The Lightest Higgs Boson Mass in the Minimal Supersymmetric Standard Model

TL;DR

The paper derives a model-independent upper bound on the MSSM lightest Higgs mass by matching a renormalization-group–improved SM effective potential between the electroweak and SUSY scales, including stop-threshold corrections and self-energy effects that connect running masses to physical pole masses. It finds that two-loop radiative corrections are negative relative to the one-loop result and are small (≲3%), yielding tight bounds: for $M_S\leq 1$ TeV and $X_t^2=6M_S^2$, $M_H\leq 140$ GeV for $M_t\leq 190$ GeV, and $M_H\leq 86$ GeV in the IR fixed-point top scenario with $M_t=170$ GeV. The analysis reconciles discrepancies with other works by emphasizing proper scale choices and wave-function renormalization, and demonstrates that the MSSM remains predictive with an overall estimated uncertainty of about 2 GeV. These results yield concrete targets for Higgs searches at LEP/LHC and inform the viability of low-energy SUSY scenarios.

Abstract

We compute the upper bound on the mass of the lightest Higgs boson in the Minimal Supersymmetric Standard Model in a model-independent way, including leading (one-loop) and next-to-leading order (two-loop) radiative corrections.
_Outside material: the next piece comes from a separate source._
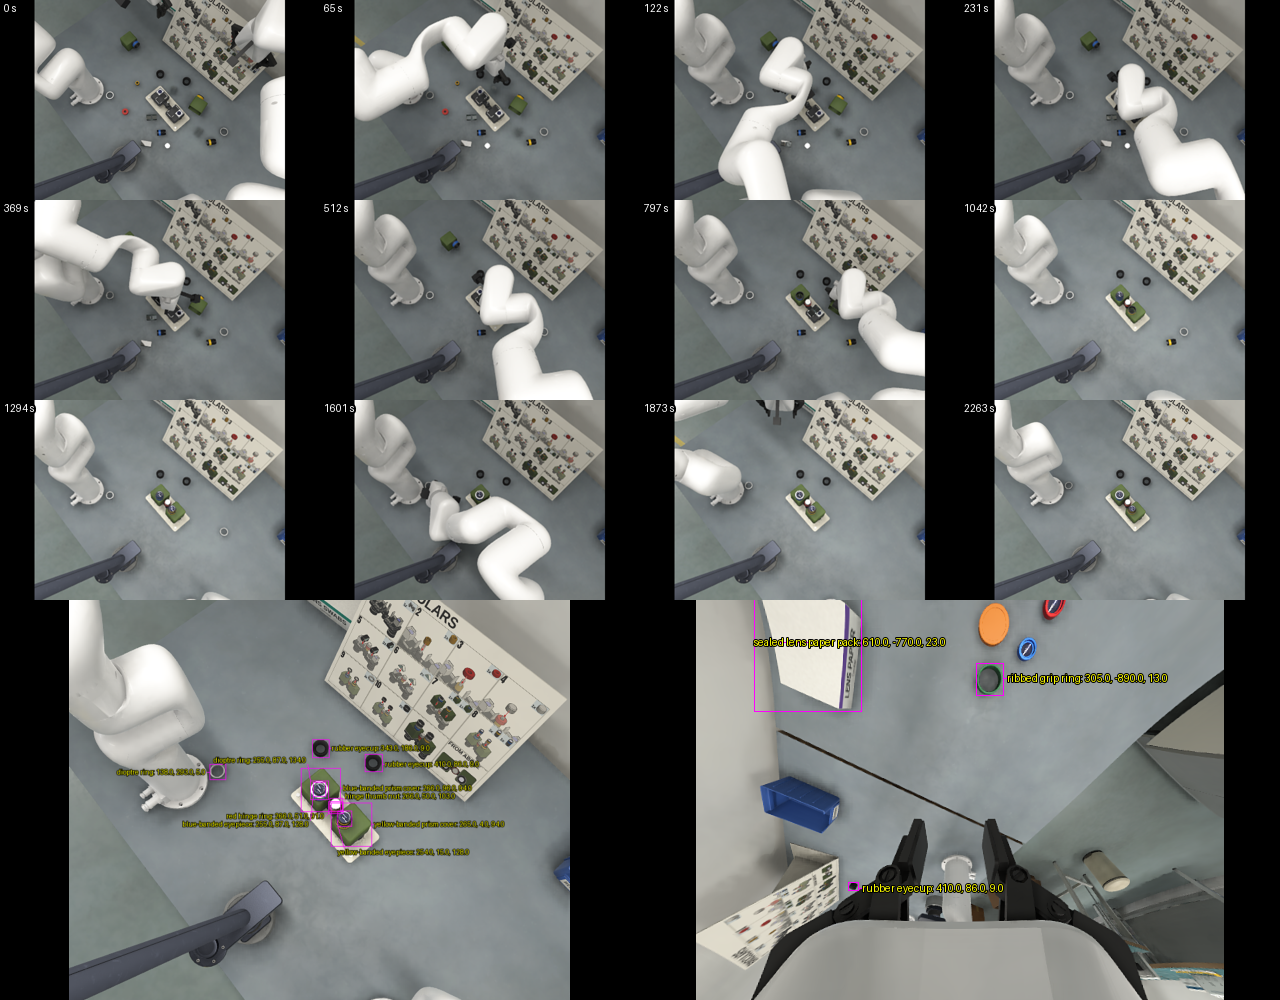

We find that (contrary to some recent claims) the two-loop corrections are negative with respect to the one-loop result and relatively small ($\simlt 3$\%). After defining physical (pole) top quark mass $M_t$, by including QCD self-energies, and physical Higgs mass $M_H$, by including the electroweak self-energies $Π\left(M_H^2\right)-Π(0)$, we obtain the upper limit on $M_H$ as a function of supersymmetric parameters. We include as supersymmetric parameters the scale of supersymmetry breaking $M_S$, the value of $\tan β$ and the mixing between stops $X_t= A_t + μ\cotβ$ (which is responsible for the threshold correction on the Higgs quartic coupling). Our results do not depend on further details of the supersymmetric model. In particular, for $M_S\leq 1$ TeV, maximal threshold effect $X_t^2=6M_S^2$ and any value of $\tanβ$, we find $M_H\leq 140$ GeV for $M_t\leq 190$ GeV. In the particular scenario where the top is in its infrared fixed point we find $M_H\leq 86$ GeV for $M_t = 170$ GeV.